In his book Cloudmoney: Cash, Cards, Crypto and the War for our Wallets (“Cloudmoney: Cash, Cards, Crypto and the War for our Wallets”), campaigner pro-cash claims that digital payments are a foregone conclusion, chosen for us by tech companies and big banks. Therefore, promoting the use of cash, which is unfashionable, is a way of limiting corporate power. The book raises burning questions, but Scott’s arguments are unlikely to be convincing enough to halt the trend towards a cashless society. Paying electronically rather than using paper money and coins introduces new risks. Power outages and technological breakdowns – such as the 10-hour outage of the Visa card network’s European systems in 2018 – have left people who depend on card payments scrambling for cash. Cyber attacks often expose online accounts to public view. But Scott makes a more general criticism.

He begins by attacking banks and corporations as profit-seekers who do not have their customers’ interests at heart. Financial institutions find it expensive to serve the poorest people. Then comes digitization, enabling banks to replace human-staffed branches with standardized smartphone apps. Payment networks, technology companies and banks benefit from charging digital transactions. Scott accuses them of waging a “war on cash” to make customers more dependent on these systems. It is true that this shift is leaving behind people who rely on a cash economy. But it underestimates the fact that the convenience of digital payments has changed consumer behavior.

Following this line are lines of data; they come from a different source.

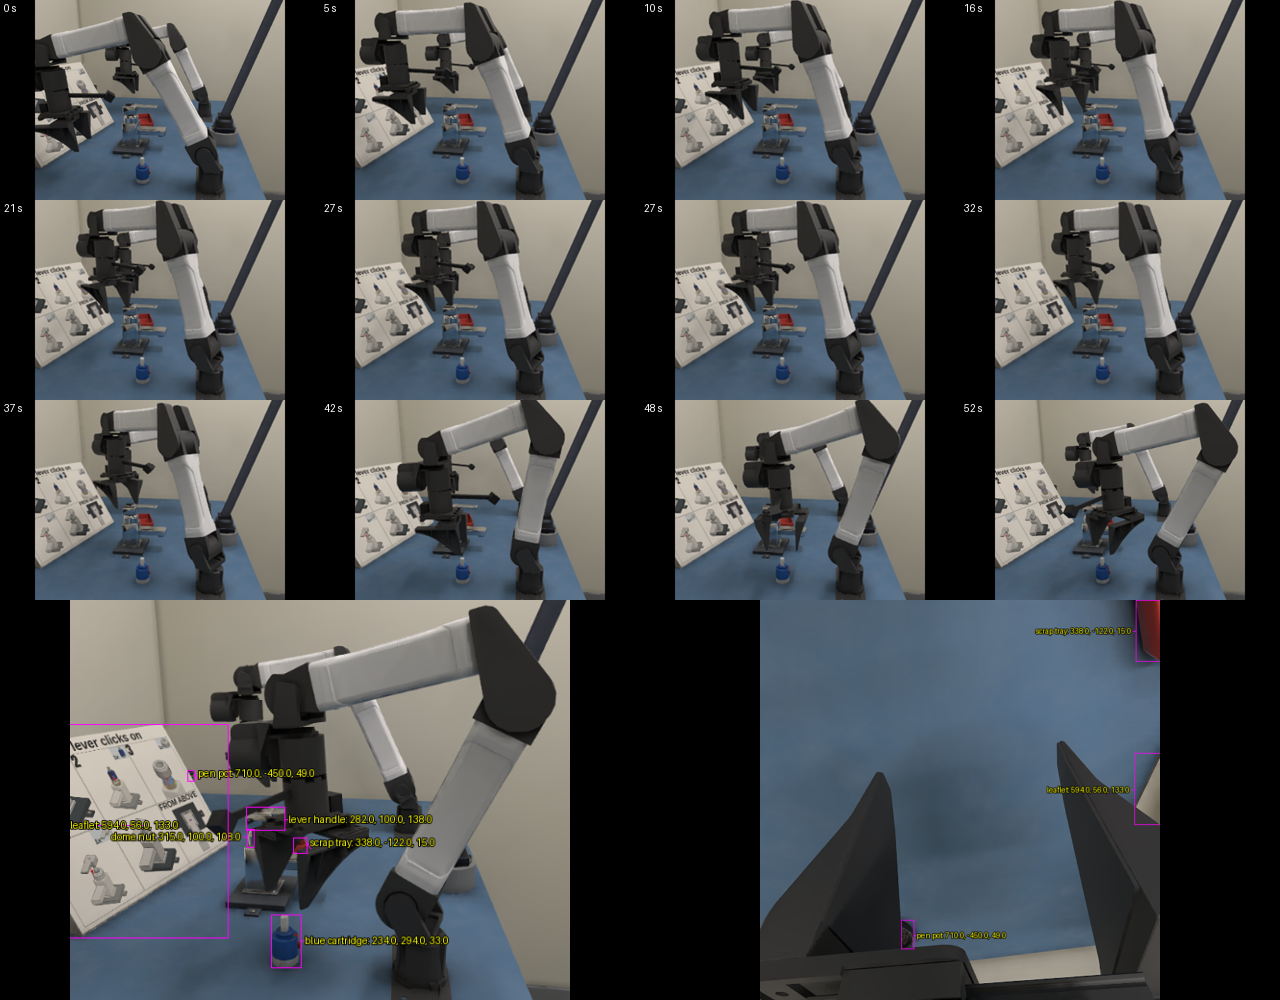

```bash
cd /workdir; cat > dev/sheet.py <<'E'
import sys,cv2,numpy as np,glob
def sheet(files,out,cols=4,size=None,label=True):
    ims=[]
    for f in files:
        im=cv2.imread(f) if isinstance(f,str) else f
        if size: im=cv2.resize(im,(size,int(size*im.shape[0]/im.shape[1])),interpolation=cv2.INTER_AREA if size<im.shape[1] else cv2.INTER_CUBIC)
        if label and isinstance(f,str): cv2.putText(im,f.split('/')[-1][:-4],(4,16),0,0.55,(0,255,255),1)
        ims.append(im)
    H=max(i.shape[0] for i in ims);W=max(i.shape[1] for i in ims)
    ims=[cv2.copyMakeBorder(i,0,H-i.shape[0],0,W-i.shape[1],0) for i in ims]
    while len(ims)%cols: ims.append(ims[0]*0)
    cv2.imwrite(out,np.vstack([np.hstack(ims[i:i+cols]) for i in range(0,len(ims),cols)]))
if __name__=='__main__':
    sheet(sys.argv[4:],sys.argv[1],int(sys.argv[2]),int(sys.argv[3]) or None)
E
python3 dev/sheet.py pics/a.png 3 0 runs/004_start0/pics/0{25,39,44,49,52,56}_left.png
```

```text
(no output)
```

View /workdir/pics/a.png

Around 70% of merchants would like to be allowed to refuse to accept cash for transactions, according to a survey by Payments Europe, partly because handling notes and coins is less convenient. These factors as well as the global pandemic have contributed to a decline in cash, which accounted for only 26% of total transactions worldwide in 2021, down from 40% a decade ago, according to a JPMorgan study.

Brett Scott has stronger arguments when he warns about the dangers of monitoring and monitoring payments. The ability for governments and corporations to monitor people’s financial activities has never been greater. Regulations prevent financial institutions from exposing sensitive data to third parties. However, payment companies such as PayPal may share information with 600 organizations, Scott says, citing data from Wolfi Kristl of Austrian research house Cracked Labs. Large corporations can also make ostensibly political decisions. For example, Visa and PayPal refused to process donations to the WikiLeaks website.

However, this transparency can also have benefits. Data sharing can help governments track suspicious payments and fight tax evasion. The sweeping sanctions following Russia’s invasion of Ukraine have shown that electronic payment networks can be a powerful weapon.